The third case starts with a body that has inertia, but the two events
generated by that body are spacelike separated. Such a body would have
to take up a volume of spacetime instead of being possibly a point
particle like the timelike and lightlike bodies may have been. A
distributed body could generate events that are spacelike separated
without breaking the rule that nothing travels faster than
light. Because dtau is not zero, the ratios of E/m and P/m may
both be calculated. In the previous two examples, how much father in
spacetime the next event was known, (E/m, P/m) and (dt,
dR), respectively. The direction of the 3vector was
also known. The behavior of the bodies were determined.
Because dtau^{2} < 0, when the square root is calculated, an
imaginary unit vector is required. If there is one real number and one
imaginary number like there is for the complex numbers, there is only
one choice for the imaginary basis vector, i. In spacetime, there is
an i, a j, and a k basis vector, along with linear combinations of the
three. There is no way to choose, so no direction should be chosen
deterministically. Instead, the body with this constant inertia can
be described by some sort of probability distribution. A chance event
consistent with the probability distribution is how the direction is
chosen. The hops in spacetime for the third animation are
exactly the same size as the first, but the direction is
random. This makes the animation look like a Mexican jumping bean,
never going too far from where it just was. If the last events was in
the upper left hand corner, then the next event cannot appear in to
lower left. The body has a certain amount of inertia, and the size of
the jumps reflect the inertia.
There are two important technical comments here. First is that this
description is not about the hypothetical particle known as a tachyon,
which is proposed to move faster than the speed of light. Because the
system under study takes up a volume of spacetime (ie is not a point
particle), it is possible for such a distributed system to create two
independent events that happen to be spacelike separated. Second, the
imaginary velocity is not directly measurable, although its norm is.

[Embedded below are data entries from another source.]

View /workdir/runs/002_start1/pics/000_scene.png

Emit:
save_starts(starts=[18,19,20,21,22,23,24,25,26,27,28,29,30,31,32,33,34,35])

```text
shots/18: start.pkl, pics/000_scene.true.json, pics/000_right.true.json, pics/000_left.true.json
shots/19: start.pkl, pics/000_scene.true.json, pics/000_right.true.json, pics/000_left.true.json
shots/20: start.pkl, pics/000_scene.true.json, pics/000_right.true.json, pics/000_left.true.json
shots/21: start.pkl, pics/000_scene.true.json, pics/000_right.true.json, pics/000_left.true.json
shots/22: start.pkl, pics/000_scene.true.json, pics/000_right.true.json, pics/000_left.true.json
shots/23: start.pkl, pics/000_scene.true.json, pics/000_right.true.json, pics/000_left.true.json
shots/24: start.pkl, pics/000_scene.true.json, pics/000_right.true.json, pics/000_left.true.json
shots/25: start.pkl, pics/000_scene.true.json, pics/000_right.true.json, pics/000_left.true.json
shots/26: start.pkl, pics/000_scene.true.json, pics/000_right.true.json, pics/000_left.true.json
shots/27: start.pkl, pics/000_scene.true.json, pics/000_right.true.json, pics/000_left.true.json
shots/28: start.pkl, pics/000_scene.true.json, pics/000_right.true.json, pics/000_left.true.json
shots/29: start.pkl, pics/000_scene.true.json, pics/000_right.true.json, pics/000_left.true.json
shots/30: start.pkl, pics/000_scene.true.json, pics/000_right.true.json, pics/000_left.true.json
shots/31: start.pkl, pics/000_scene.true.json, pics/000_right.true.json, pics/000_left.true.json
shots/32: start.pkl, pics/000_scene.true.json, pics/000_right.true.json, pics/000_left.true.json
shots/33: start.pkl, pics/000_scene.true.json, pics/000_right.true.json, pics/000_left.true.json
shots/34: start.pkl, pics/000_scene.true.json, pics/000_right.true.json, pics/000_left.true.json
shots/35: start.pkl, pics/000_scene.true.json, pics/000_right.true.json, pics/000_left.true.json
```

This is similar to what happens for measurements in quantum
mechanics. By asserting that only the norm of the constant velocity
for spacelike events can be observed, I may dodge the problems of an
imaginary ratio of energy to mass which has logical difficulties.
What is this an image of? It may be a first step toward visualizing
quantum mechanics. Such bodies have inertia, but are characterized by
probability, not determinism. The same machinery of inertia was used
to drive this animation, but the direction of the 3vector could not
be known, and that was the source of the jumping behavior. Nothing is
actually jumping. The body under question takes up a volume of
spacetime. The signals arise from different parts of that body. The
pattern of those signals may be what is studied in quantum mechanics.
Conclusions
A body with constant inertia in spacetime will broadcast its next
location a constant distance away from were it currently is. For a
body whose signals are timelike separated, the ratios of energy to
mass and momentum to mass can be calculated and used for each
subsequent step. For a body with lightlike separated events, those
ratios cannot be calculated. In a certain way, information about
particles traveling at the speed of light is more direct. For a body
that is distributed in spacetime, it is possible to generate events
about the inertia that are spacelike separated. Those events will be a
constant distance away in spacetime, but the direction is not
knowable. This may be a door into visualizing quantum mechanics.